Personne n'osa reprendre, en présence du peuple, les conclusions féroces du parquet pour faire étrangler la Cadière. Douze conseillers immolèrent leur honneur, dirent Girard innocent. Des douze autres, quelques jansénistes le condamnaient au feu, comme sorcier; et trois ou quatre, plus raisonnables, le condamnaient à mort, comme scélérat. Douze étant contre douze, le président Lebret allait départager la cour. Il jugea pour Girard. Acquitté de l'accusation de sorcellerie et de ce qui eût entraîné la mort, ou le renvoya, comme prêtre et confesseur, pour le procès ecclésiastique, à l'official de Toulon, à son intime ami, Larmedieu.
Le grand monde, les indifférents, furent satisfaits. Et l'on a fait si peu d'attention à cet arrêt qu'aujourd'hui encore M. Fabre dit, M. Méry répète, «que tous les deux furent acquittés». Chose extrêmement inexacte. La Cadière fut traitée comme calomniatrice, condamnée à voir ses mémoires et défenses lacérés et brûlés par la main du bourreau.
Et il y avait encore un terrible sous-entendu. La Cadière étant marquée ainsi, flétrie pour calomnie, les Jésuites devaient pousser, continuer sous terre et suivre leur succès auprès du cardinal Fleury, appeler sur elle les punitions secrètes et arbitraires. La ville d'Aix le comprit ainsi. Elle sentit que le Parlement ne la renvoyait pas, mais la livrait plutôt. De là une terrible fureur contre le président Lebret, tellement menacé qu'il demanda qu'on fît venir le régiment de Flandre.

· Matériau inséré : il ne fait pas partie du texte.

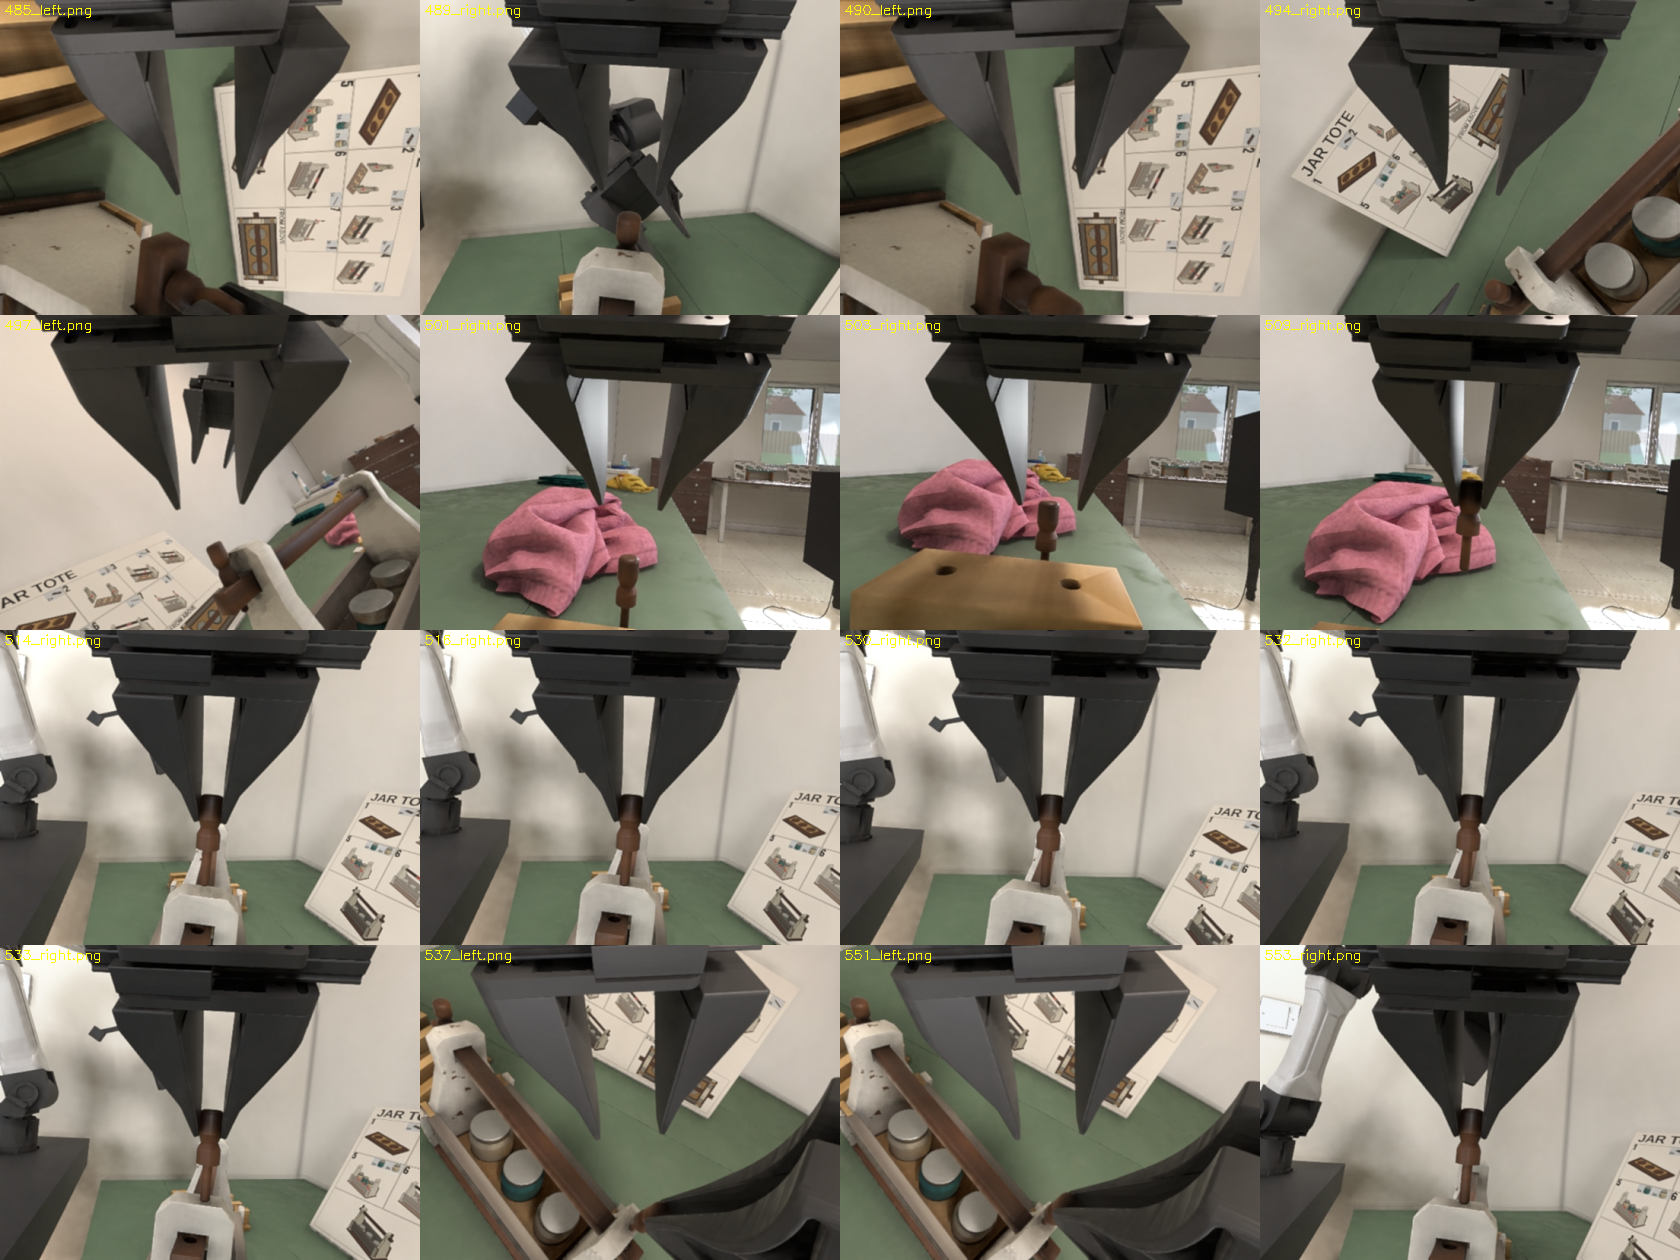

Girard fuyait dans une chaise fermée. On le découvrit, et il eût été tué s'il ne se fût sauvé dans l'église des Jésuites, où le coquin se mit à dire la messe. Il échappa et retourna à Dôle, honoré, glorifié de la Société. Il y mourut en 1733, en odeur de sainteté. Le courtisan Lebret mourut en 1735.
Le cardinal Fleury fit tout ce qui plut aux Jésuites. A Aix, à Toulon, à Marseille, il exila, bannit, emprisonna. Toulon surtout était coupable d'avoir porté l'effigie de Girard aux portes de ses girardines et d'avoir promené le sacro-saint tricorne des Jésuites.
La Cadière aurait dû, aux termes de l'arrêt, pouvoir y retourner, être remise à sa mère. Mais j'ose dire qu'on ne permit jamais qu'elle revînt sur ce brûlant théâtre de sa ville natale, si hautement déclarée pour elle. Qu'en fit-on? Jusqu'ici personne n'a pu le savoir.
Si le seul crime de s'être intéressé à elle méritait la prison, on ne peut douter qu'elle n'ait été bientôt emprisonnée elle-même; que les Jésuites n'aient eu aisément de Versailles une lettre de cachet pour enfermer la pauvre fille, pour étouffer, ensevelir avec elle une affaire si triste pour eux. On aura attendu sans doute que le public fût distrait, pensât à autre chose. Puis la griffe l'aura ressaisie, plongée, perdue dans quelque couvent ignoré, éteinte dans un in-pace.
Elle n'avait que vingt et un ans au moment de l'arrêt, et elle avait toujours espéré de vivre peu. Que Dieu lui en ait fait la grâce[92]!